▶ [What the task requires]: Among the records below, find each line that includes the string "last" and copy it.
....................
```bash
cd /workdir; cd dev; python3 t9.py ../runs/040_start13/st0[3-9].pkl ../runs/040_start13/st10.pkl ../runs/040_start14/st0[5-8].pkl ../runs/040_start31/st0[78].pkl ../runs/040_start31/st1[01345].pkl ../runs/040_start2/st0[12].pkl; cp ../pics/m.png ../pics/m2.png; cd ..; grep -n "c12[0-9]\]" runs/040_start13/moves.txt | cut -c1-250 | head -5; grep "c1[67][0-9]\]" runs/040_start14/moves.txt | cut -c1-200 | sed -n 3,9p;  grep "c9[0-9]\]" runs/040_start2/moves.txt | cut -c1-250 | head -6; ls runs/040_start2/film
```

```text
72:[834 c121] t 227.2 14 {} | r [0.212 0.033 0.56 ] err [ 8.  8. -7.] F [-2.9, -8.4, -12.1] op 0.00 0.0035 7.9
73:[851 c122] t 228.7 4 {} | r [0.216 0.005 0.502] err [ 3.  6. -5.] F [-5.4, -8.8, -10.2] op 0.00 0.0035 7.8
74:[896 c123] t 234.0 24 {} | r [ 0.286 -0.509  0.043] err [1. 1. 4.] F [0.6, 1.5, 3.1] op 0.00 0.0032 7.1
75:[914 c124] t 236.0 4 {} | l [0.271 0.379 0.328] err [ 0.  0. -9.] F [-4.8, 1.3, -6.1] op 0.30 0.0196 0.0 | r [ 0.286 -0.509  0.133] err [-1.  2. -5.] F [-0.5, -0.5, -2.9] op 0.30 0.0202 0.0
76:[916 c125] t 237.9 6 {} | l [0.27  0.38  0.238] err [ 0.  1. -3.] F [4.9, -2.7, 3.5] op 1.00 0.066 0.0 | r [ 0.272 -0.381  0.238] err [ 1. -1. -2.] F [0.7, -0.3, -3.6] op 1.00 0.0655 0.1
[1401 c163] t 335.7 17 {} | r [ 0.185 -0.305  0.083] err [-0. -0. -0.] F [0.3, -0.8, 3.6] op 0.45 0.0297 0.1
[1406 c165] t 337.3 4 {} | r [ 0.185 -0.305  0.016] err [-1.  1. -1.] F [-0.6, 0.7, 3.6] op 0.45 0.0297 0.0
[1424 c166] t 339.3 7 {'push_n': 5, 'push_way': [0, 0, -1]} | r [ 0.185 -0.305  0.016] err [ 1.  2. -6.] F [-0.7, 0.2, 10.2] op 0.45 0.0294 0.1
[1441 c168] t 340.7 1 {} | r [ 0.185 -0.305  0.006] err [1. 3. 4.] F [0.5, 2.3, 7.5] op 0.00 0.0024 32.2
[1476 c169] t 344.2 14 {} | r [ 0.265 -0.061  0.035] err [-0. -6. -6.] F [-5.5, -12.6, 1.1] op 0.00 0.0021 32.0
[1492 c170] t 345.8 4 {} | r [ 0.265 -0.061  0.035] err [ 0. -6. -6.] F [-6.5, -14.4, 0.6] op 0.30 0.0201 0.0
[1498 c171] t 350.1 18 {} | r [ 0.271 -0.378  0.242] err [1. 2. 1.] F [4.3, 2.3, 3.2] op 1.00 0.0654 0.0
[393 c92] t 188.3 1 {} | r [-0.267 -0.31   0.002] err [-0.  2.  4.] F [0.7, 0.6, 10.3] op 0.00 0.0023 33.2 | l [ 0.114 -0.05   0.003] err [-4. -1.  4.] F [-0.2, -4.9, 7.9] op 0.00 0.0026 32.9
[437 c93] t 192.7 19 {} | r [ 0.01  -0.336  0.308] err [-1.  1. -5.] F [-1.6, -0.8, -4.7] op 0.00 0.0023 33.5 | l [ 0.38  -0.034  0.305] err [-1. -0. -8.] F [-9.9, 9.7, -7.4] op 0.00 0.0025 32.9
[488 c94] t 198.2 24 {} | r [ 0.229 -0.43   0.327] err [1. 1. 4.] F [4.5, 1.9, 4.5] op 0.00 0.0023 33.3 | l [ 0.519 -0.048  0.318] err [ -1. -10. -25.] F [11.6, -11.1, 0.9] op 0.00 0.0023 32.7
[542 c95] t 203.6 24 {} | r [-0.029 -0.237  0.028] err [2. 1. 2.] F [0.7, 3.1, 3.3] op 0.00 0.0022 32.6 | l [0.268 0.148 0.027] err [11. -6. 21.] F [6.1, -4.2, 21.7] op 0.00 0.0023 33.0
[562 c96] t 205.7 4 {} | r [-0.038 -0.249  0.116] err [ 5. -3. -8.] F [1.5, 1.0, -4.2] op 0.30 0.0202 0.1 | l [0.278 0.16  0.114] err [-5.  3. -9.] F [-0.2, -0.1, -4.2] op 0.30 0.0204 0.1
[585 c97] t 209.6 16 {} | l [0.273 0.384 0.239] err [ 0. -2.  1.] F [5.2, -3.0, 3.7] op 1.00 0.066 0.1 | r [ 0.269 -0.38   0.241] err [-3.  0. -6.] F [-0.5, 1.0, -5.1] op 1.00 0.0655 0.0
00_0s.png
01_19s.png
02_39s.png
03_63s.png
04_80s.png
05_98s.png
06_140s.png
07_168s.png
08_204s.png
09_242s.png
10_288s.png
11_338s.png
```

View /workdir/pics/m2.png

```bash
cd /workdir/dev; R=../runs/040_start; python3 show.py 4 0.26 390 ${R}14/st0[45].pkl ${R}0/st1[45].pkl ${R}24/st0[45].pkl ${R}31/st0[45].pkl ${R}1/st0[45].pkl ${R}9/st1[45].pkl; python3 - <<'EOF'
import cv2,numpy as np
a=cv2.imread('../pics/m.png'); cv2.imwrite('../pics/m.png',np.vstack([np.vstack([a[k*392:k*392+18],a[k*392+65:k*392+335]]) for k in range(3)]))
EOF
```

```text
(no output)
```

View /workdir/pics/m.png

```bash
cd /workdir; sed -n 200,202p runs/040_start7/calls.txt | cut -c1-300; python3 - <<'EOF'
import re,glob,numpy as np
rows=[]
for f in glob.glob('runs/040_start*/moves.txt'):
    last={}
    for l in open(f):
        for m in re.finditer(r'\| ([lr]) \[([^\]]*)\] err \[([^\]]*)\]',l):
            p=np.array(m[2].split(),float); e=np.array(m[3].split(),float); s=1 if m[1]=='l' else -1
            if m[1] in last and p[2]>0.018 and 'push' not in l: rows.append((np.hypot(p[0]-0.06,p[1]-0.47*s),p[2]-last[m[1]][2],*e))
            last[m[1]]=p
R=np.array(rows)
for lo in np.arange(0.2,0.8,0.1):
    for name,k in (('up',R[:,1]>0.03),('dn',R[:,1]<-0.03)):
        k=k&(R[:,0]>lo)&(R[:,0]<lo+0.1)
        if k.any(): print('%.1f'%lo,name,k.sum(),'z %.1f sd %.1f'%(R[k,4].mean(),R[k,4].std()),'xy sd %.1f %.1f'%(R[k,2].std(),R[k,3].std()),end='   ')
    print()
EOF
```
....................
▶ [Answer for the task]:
    last={}
            if m[1] in last and p[2]>0.018 and 'push' not in l: rows.append((np.hypot(p[0]-0.06,p[1]-0.47*s),p[2]-last[m[1]][2],*e))
            last[m[1]]=p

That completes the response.